Eastman also claimed to be the “white-knight hero” for having talked Trump “down from the more aggressive position,” though the National Review cites a person close to Pence as saying that Eastman admitted the weakness of the have-Pence-toss-the-votes argument only when he was challenged on it. It’s probably also useful to point out that Trump never actually abandoned the aggressive position on Pence. Even after the riot started on Jan. 6, Trump attacked Pence for not simply rejecting the cast electoral votes.

The effort to reposition himself as a sage, skeptical adviser to the president was further damaged last week with the publication of hidden-camera interviews. Speaking to undercover journalist Lauren Windsor, Eastman insisted that Pence could have thrown out the electors, but Pence is “an establishment guy at the end of the day” who “bought into this very myopic view that Trump was destroying the Republican Party.” He reiterated his claims about rampant fraud. He suggested that the legislators on the Jan. 2 call who didn’t act on Trump’s behalf were “spineless” and should be primaried. This is a slightly different position than when he told the National Review that anyone who thought the have-Pence-kick-it-to-the-House plan was “a viable strategy is crazy.”

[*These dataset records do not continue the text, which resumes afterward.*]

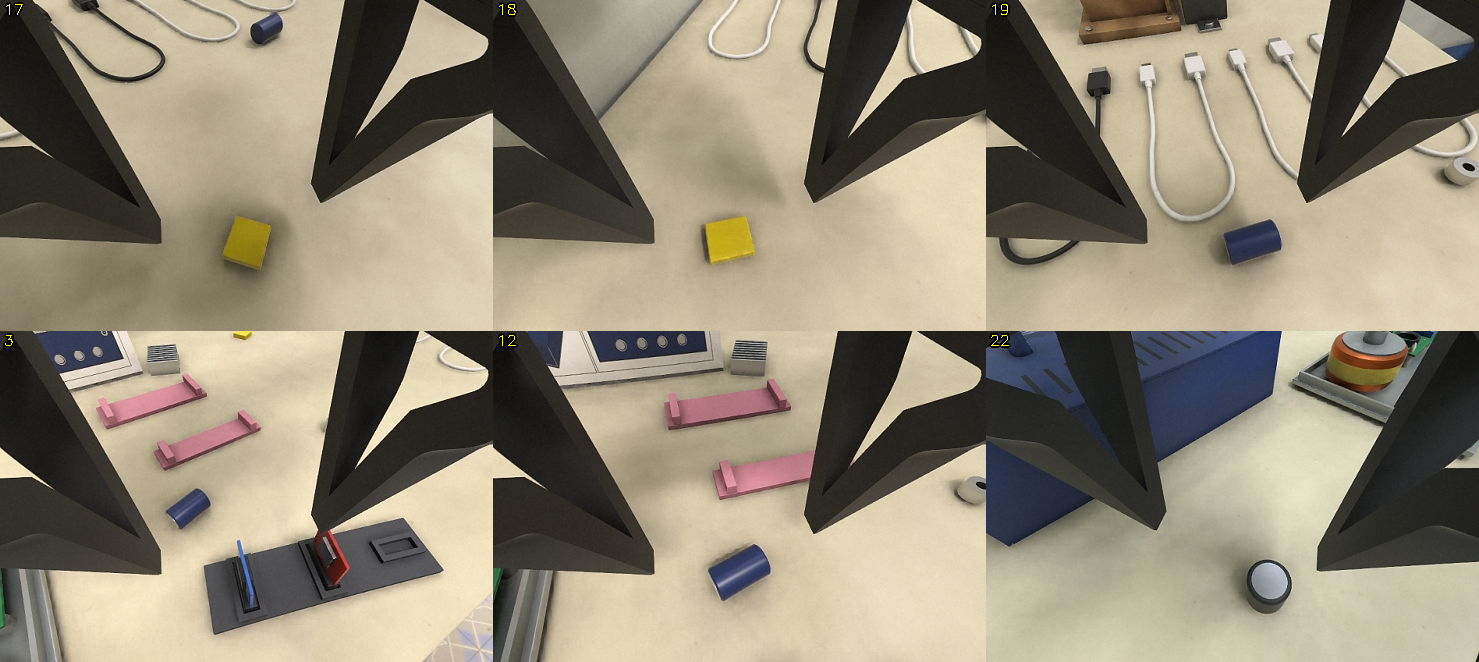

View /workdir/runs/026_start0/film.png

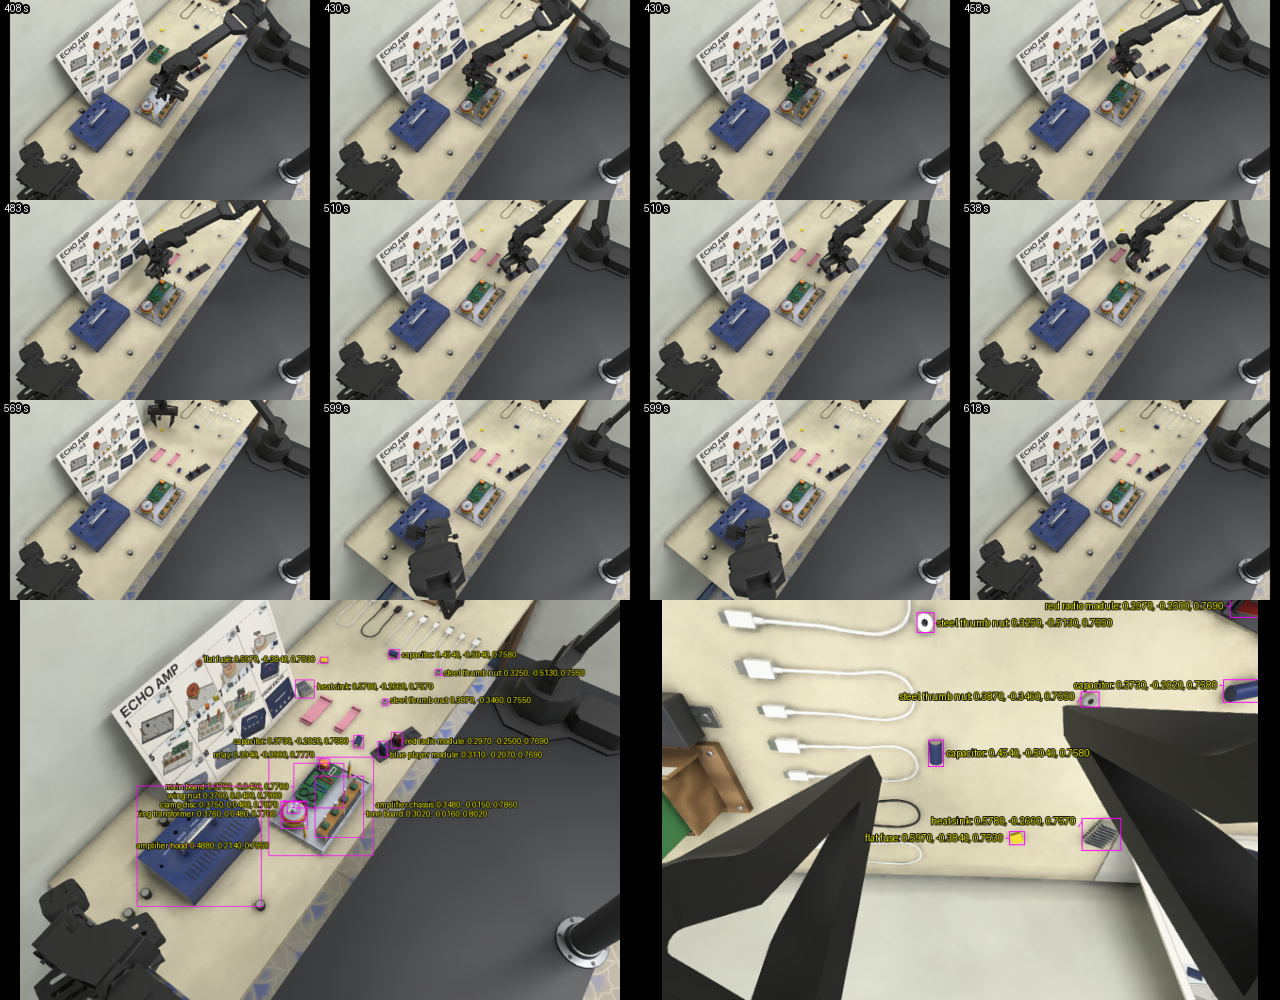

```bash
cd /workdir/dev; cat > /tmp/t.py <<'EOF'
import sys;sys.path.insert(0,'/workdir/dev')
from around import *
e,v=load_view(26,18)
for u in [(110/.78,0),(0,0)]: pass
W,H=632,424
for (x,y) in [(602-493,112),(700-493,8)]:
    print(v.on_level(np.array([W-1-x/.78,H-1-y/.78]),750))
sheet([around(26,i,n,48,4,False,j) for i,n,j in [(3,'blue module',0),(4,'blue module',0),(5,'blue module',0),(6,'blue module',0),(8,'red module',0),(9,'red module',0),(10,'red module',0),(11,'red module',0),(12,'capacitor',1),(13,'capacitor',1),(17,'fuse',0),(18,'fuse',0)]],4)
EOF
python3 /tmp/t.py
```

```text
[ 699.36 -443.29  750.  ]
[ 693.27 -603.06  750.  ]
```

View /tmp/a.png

There’s a relevant question that remains unanswered: Why did Eastman write two memos? We know from Costa and Woodward’s reporting that Lee saw the shorter, blunter version Jan. 2. The six-page, more nuanced version obtained by CNN is dated Jan. 3. Was it Lee’s rejection of the Pence plan that spurred Eastman to create a document that might more easily pass muster with people who understood constitutional law? Eastman told the National Review that neither memo was part of a critical group discussion involving Trump, Pence and Eastman that unfolded in the Oval Office on Jan. 4, “but the ideas certainly were.” So if it was drafted on Jan. 3, what was the point? Was this more nuanced argument ever presented to anyone at all before it was offered to CNN after the two-page memo became public?

Or was that second memo simply the first part of Eastman’s ongoing effort to present his views as moderated and nuanced?